Für die Hersteller von Rohrpostsystemen war jedes Unternehmen, das an einer beschleunigten Vermittlung von Papier oder Objekten Interesse hatte, ein potenzieller Kunde. »Rationalisierung«, »Vereinfachung« und »Beschleunigung« waren die Schlüsselwörter der Werbung für Rohrpostanlagen nicht nur für Unternehmen, sondern auch für Bibliotheken, Krankenhäuser und Hotels; sie gehörten dem Diskurs der Unternehmen und Hersteller sowie vieler Ingenieure und Techniker an.

Z. B. Karl Beckmann: Stadt-Rohrpostanlagen. Berlin-Schöneberg 1927; Svend Heinze: Rohrpostanlagen. Ihre Technik, Anwendung und Wartung, Goslar 1956. Zum scientific management in Bibliotheken vgl. Marion Casey: Efficiency, Taylorism, and Libraries in Progressive America, in: The Journal of Library History 16/2 (1981), S. 265–79.

So ist eine Übertragung von Diskursen zur Beschleunigung und »Rationalisierung« der Arbeitsflüsse, die für das 20. Jahrhundert und insbesondere für Fordismus und Taylorismus typisch waren, vom Bereich der Industrie zum Bereich der öffentlichen Verwaltung zu beobachten.

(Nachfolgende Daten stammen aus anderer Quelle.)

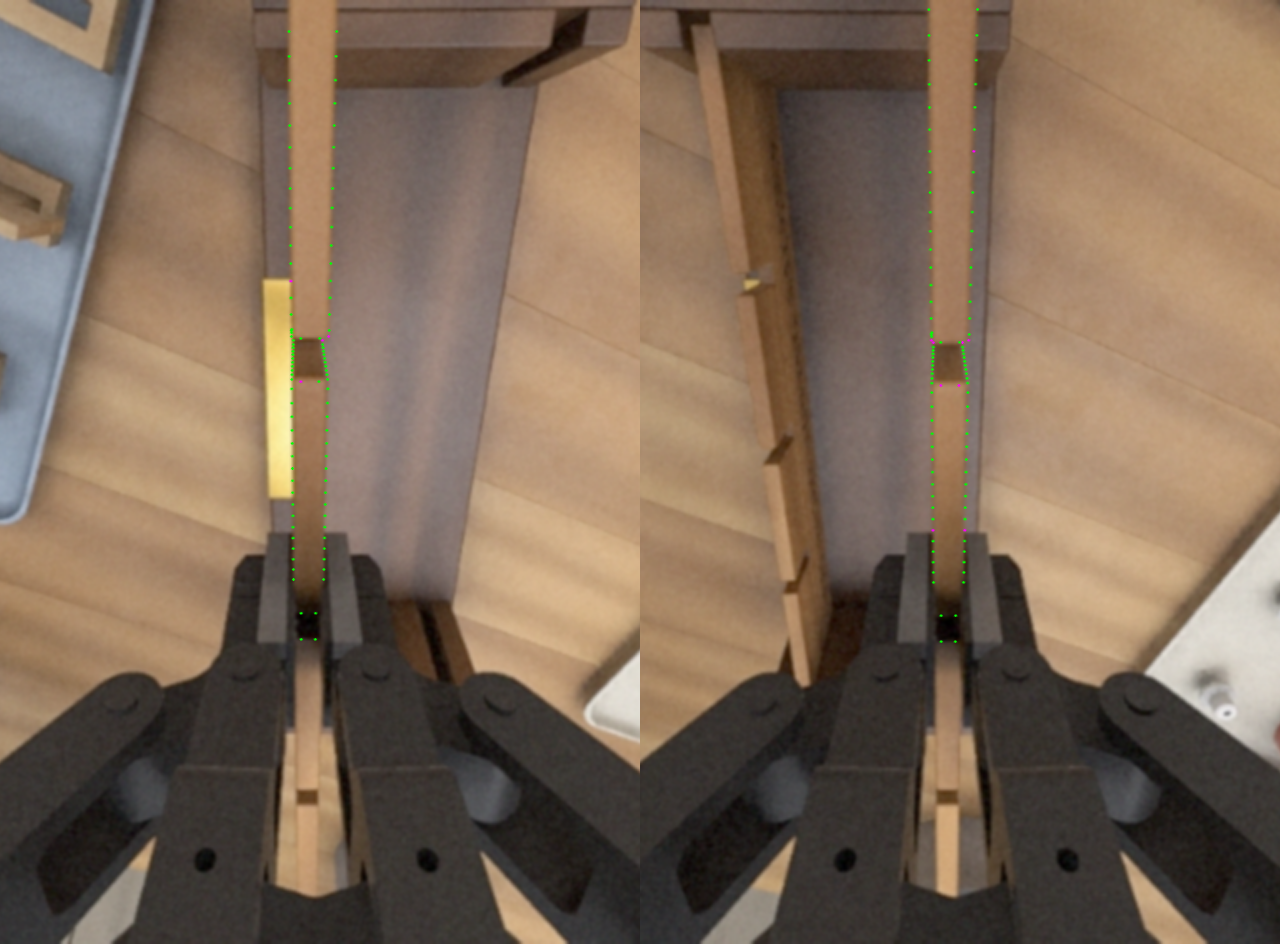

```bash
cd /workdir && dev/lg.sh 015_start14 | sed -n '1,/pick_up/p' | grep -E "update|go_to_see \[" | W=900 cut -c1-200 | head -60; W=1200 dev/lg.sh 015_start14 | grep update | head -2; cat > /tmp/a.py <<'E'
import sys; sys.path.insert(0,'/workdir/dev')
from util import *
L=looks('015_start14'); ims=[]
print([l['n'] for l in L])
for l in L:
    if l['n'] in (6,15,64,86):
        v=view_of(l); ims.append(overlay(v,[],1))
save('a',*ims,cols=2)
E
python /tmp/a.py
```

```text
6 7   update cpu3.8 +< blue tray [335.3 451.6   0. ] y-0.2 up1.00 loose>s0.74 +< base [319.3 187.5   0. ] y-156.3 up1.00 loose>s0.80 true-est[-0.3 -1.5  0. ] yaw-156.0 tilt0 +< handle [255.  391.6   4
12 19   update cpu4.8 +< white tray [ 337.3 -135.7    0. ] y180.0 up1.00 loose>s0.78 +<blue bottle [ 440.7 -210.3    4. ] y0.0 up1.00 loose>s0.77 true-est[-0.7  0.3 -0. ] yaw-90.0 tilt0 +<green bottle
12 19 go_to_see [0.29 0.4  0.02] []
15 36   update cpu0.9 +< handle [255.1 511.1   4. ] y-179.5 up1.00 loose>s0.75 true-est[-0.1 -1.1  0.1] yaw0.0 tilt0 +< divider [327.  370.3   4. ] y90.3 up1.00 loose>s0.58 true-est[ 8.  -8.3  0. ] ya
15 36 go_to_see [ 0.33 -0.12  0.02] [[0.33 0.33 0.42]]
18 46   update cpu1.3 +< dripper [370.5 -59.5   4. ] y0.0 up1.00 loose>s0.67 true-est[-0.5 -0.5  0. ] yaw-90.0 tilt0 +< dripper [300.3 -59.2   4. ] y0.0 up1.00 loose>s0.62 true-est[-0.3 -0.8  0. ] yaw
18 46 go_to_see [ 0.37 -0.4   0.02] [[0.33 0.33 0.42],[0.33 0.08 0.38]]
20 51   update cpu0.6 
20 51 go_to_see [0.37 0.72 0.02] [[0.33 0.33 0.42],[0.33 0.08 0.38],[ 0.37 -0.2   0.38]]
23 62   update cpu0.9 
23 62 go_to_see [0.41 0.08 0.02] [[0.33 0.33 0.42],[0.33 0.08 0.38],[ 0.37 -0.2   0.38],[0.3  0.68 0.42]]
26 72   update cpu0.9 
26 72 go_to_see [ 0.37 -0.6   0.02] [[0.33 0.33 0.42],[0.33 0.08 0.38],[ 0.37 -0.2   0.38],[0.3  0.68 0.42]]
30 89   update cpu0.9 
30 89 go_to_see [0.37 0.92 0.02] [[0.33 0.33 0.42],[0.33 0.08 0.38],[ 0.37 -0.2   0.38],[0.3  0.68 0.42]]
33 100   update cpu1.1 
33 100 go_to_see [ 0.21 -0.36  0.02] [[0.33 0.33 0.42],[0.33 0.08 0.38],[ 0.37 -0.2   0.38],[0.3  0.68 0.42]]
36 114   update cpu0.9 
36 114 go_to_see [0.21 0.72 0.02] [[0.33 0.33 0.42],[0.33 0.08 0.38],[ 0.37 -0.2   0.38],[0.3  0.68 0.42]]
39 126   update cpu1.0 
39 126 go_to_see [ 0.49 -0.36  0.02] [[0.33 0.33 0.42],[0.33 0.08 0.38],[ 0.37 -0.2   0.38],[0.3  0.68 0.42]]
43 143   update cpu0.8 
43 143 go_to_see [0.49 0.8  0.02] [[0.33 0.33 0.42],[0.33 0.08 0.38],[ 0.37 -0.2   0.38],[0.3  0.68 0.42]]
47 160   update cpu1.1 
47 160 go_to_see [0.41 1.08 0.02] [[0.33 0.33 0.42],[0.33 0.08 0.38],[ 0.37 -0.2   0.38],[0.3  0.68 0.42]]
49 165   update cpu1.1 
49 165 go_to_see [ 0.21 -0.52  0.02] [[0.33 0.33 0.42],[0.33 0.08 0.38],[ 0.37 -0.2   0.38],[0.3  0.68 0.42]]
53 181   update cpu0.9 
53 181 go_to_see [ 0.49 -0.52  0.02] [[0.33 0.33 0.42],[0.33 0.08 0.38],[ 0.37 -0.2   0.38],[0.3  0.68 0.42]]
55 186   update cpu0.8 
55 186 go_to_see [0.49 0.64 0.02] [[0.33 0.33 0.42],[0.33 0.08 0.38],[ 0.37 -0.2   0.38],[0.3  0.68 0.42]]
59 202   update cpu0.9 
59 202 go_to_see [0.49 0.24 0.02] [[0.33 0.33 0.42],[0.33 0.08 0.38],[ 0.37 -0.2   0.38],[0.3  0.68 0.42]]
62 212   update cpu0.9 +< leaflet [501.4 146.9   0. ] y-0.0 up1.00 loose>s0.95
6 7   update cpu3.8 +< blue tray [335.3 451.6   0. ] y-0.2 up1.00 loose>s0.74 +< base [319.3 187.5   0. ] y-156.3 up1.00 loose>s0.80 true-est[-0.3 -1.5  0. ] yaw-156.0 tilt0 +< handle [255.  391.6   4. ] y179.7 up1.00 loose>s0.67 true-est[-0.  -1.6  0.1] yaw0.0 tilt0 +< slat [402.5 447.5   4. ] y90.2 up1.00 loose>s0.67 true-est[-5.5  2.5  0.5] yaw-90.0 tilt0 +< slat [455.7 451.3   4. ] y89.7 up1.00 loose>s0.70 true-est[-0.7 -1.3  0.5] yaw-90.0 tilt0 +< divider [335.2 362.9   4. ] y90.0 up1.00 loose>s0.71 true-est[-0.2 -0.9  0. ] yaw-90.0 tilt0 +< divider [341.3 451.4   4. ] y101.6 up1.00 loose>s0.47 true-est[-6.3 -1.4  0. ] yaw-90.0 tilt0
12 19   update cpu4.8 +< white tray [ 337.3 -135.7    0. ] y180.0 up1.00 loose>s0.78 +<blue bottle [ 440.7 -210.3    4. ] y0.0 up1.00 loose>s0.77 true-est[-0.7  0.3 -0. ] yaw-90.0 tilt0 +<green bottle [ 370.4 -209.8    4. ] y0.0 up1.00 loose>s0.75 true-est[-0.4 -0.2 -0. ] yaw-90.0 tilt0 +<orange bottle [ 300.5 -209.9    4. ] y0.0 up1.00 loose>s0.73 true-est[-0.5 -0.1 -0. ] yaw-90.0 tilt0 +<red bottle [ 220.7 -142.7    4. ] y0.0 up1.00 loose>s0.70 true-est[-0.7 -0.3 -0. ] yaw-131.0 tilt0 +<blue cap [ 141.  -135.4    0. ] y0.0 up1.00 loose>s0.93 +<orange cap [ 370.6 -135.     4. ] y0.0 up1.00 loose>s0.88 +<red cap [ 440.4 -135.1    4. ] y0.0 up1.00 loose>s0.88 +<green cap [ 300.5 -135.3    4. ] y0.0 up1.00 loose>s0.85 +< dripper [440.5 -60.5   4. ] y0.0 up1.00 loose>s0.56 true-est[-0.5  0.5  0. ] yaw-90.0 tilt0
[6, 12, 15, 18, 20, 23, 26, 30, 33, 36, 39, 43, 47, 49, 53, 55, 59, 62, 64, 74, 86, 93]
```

Auch die Übertragung der Tendenz zur Verwissenschaftlichung der Arbeitsorganisation fand im Bereich der Verwaltung statt, ohne dass dies problematisiert wurde, im Gegenteil: ›wissenschaftliche‹ Arbeitsrationalisierung wurde als Mittel betrachtet, um die Bürokratie zu vereinfachen.

Erst durch die Gewerkschaften wurde diese Annahme infrage gestellt. Vgl. Karsten Uhl: Maschinenstürmer gegen die Automatisierung. Der Vorwurf der Technikfeindlichkeit in den Arbeitskämpfen der Druckindustrie in den 1970er und 1980er-Jahren und die Krise der Gewerkschaften, in: TG Technikgeschichte 82/2 (2015), S. 157–179.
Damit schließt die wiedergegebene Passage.